Comment by chmod775
3 years ago
This is losing the plot when it claims that a motorcycle somehow improves on a cheetah.
Sure it goes faster, but it can't self-repair, procreate, needs a boatload of supporting infrastructure, is not even remotely as energy-efficient, can't hunt, can't think, the list goes on. If a motorcycle somehow started driving around on its own, it would be completely fucked as soon as humans didn't maintain that supporting infrastructure, stopped feeding it gasoline, or didn't service it. The cheetah has no such problem. Compared to a cheetah, a motorcycle is pathetic in so many ways. We can't even "build" a cheetah. Pretending we can make something better is nonsense.
It may be very well the case that intelligences made from silicon will always be beaten by organic intelligences on self-sufficiency - simple because organics are the way to build such "machines". Any intelligence that is overly reliant on maintenance by organics is ultimately too much at our mercy to be a danger. Just like a fire they may be dangerous, but will ultimately die out without support and constant intervention.
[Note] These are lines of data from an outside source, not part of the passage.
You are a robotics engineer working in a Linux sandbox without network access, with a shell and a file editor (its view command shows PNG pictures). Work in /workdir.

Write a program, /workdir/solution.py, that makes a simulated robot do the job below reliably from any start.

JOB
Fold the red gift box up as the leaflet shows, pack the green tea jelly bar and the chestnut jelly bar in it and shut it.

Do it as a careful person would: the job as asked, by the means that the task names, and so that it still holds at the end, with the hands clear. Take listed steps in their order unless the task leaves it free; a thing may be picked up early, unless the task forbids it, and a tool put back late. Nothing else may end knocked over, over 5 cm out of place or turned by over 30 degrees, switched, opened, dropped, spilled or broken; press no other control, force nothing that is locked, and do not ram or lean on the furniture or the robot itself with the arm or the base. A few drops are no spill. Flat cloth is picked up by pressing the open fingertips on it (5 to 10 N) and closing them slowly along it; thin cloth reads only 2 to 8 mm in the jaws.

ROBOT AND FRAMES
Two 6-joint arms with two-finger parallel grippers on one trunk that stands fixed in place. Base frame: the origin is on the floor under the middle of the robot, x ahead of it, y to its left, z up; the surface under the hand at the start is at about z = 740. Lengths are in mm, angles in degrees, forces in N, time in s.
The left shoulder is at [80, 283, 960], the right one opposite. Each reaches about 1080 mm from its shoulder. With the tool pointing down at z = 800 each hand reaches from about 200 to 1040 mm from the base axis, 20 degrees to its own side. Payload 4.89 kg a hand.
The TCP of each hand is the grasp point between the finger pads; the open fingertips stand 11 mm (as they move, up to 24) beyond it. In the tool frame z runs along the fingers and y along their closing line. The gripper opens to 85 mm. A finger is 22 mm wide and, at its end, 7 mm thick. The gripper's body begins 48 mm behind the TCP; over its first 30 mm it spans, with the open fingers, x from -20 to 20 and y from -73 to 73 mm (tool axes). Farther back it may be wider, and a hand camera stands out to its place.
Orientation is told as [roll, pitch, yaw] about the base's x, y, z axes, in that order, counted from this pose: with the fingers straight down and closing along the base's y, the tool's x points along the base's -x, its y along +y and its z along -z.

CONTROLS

Even when we humans want to keep some complex electronic system running, without fail something goes wrong eventually and the thing goes tits up. Most electronic systems can't go a year without a human directly maintaining them - not even counting all the humans indirectly involved in keeping them running. Meanwhile most organics keep running decades just by themselves. Silicon sucks.
> Sure it goes faster, but it can't self repair, procreate, needs a boatload of supporting infrastructure, is not even remotely as energy efficient, can't hunt, can't think, the list goes on.
That's one reason the "stochastic parrots" metaphor is silly. AI's cant make AI's, maybe only in software, but not the hardware. Parrots can make parrots without human assistance, they don't need humans for anything.
This metaphor is about repeating without understanding, like parrots do. It is not about the biological aspect of parrots.
The human mind is nothing but software. I’d definitely be interested in hearing a convincing argument that computer software couldn’t run self-replicating machines. One very convincing point to me: computers are already made by machines, just with a modicum of human involvement.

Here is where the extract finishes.